You might keep your well to yourself, but you can't monopolize A RIVER, much less RIVERS.  The believer's body, having become the temple of the Holy Ghost, is to be the vessel of divine life, until streams of love, joy, peace, power, blessing and goodness, overflow into all directions.
"As the Scripture has said."  Is it the Ezekiel passage about a river of living water proceeding out of the holiest, in the millennial temple, when the glory of God has filled it? (Ezek. xlvii.).  I strongly yield to the thought, especially in the light of Rev. xxii. 1, which is a spiritual application of Ezekiel's vision, to the day of the Holy Ghost, the Glorifier on earth of the Man glorified in heaven.
And there we see that there is constant advance.  "Life more abundantly" has no limit.  Ankle deep becomes knee deep, knee deep becomes loin deep, and eventually there are depths to swim in; the man is lost to sight in the river of divine life.  O that this were true among us, beloved brethren!  O that the life that was before the fall, before sin and death invaded the inheritance of the first Adam, might reign supreme over all, in the power of His resurrection, who is the Second Man, the Lord from heaven!

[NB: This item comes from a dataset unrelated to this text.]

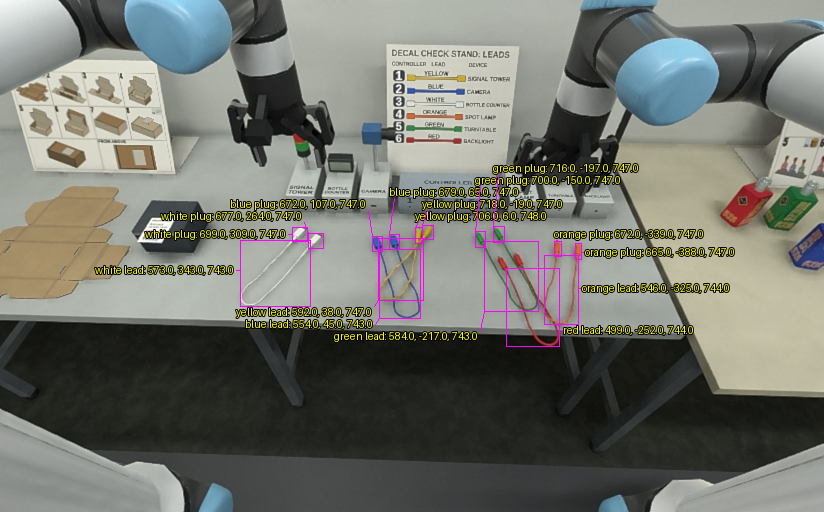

Following Christ, the Light of the world, we have the light of life.  The life makes room for itself, by its light discovering to our inward sight the tendencies of the flesh, rebuking, exposing, and reproving them, so that we become still before God, and “all flesh" becomes silent within us.  As we listen to its holy teaching to deny ungodliness and worldly lusts, that we should live soberly, righteously, and godly in this present world, it will, as we follow it, bring us out from under the captivity of the sins it has made manifest to our consciences.  This is a life-long discipline, and it means "death" to the cravings of the Adam nature.  "The Cross" becomes thus "the power of God" to slay our lusts.  Of all the wonderful sayings of the Divine Teacher, our Lord Jesus Christ, the only one that I remember being quoted by all the four Evangelists, and that twice by Matthew and Luke, is—"He that loveth his life loseth it, and he that hateth his life in this world shall keep it unto life eternal" (John xii. 25, R.V.; Matt. x. 39; xvi. 25; Mark viii. 35; Luke ix. 24; xvii. 33).  We are not to glory in a Cross which leaves us uncrucified.